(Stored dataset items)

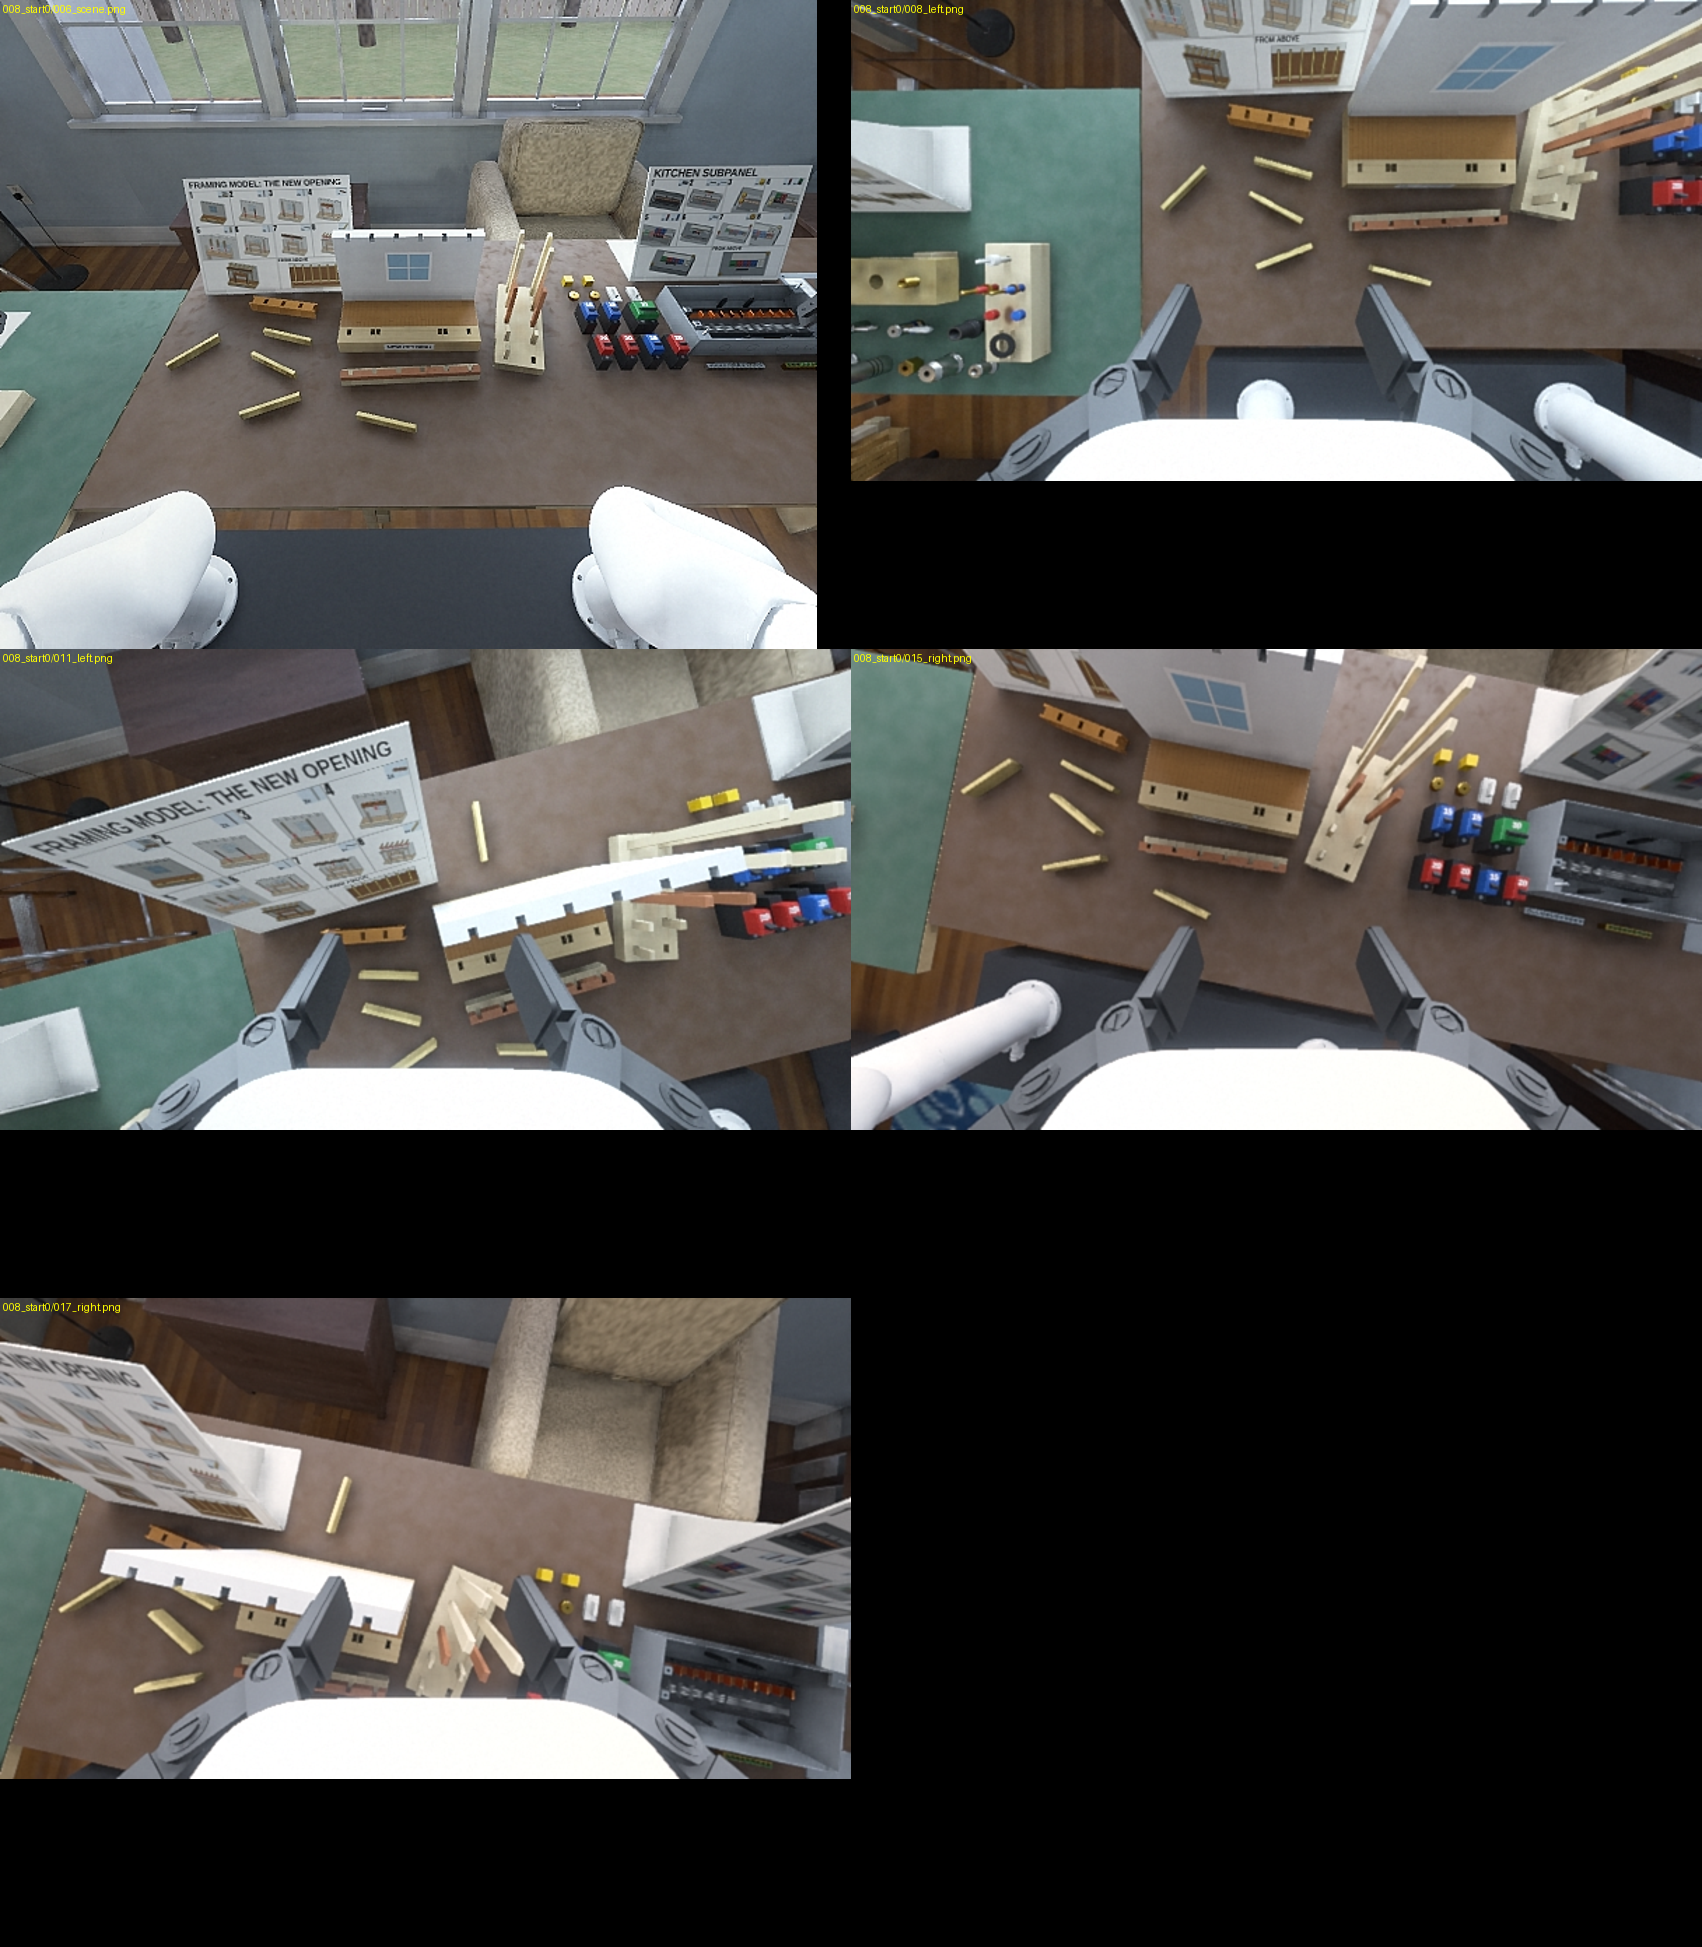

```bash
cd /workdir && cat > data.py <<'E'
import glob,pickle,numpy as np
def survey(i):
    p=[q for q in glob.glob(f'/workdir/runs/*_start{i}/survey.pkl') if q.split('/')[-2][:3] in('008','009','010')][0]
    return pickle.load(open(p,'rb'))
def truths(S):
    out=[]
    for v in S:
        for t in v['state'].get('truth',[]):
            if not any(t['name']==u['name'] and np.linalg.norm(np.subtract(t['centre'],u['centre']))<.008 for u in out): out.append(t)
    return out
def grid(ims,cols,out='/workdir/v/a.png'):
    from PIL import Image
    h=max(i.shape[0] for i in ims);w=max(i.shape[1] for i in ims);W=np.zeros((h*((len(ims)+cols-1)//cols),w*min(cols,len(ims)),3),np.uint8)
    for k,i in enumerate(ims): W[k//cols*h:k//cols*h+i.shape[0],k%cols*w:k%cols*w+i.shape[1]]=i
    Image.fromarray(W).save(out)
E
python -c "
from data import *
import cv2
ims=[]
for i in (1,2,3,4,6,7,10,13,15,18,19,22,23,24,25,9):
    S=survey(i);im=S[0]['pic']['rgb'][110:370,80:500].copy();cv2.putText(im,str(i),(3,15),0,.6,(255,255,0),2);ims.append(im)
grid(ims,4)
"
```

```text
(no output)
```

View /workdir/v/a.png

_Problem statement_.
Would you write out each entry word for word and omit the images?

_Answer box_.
```bash
cd /workdir && cat > data.py <<'E'
import glob,pickle,numpy as np
def survey(i):
    p=[q for q in glob.glob(f'/workdir/runs/*_start{i}/survey.pkl') if q.split('/')[-2][:3] in('008','009','010')][0]
    return pickle.load(open(p,'rb'))
def truths(S):
    out=[]
    for v in S:
        for t in v['state'].get('truth',[]):
            if not any(t['name']==u['name'] and np.linalg.norm(np.subtract(t['centre'],u['centre']))<.008 for u in out): out.append(t)
    return out
def grid(ims,cols,out='/workdir/v/a.png'):
    from PIL import Image
    h=max(i.shape[0] for i in ims);w=max(i.shape[1] for i in ims);W=np.zeros((h*((len(ims)+cols-1)//cols),w*min(cols,len(ims)),3),np.uint8)
    for k,i in enumerate(ims): W[k//cols*h:k//cols*h+i.shape[0],k%cols*w:k%cols*w+i.shape[1]]=i
    Image.fromarray(W).save(out)
E
python -c "
from data import *
import cv2
ims=[]
for i in (1,2,3,4,6,7,10,13,15,18,19,22,23,24,25,9):
    S=survey(i);im=S[0]['pic']['rgb'][110:370,80:500].copy();cv2.putText(im,str(i),(3,15),0,.6,(255,255,0),2);ims.append(im)
grid(ims,4)
"
```

```text
(no output)
```

View /workdir/v/a.png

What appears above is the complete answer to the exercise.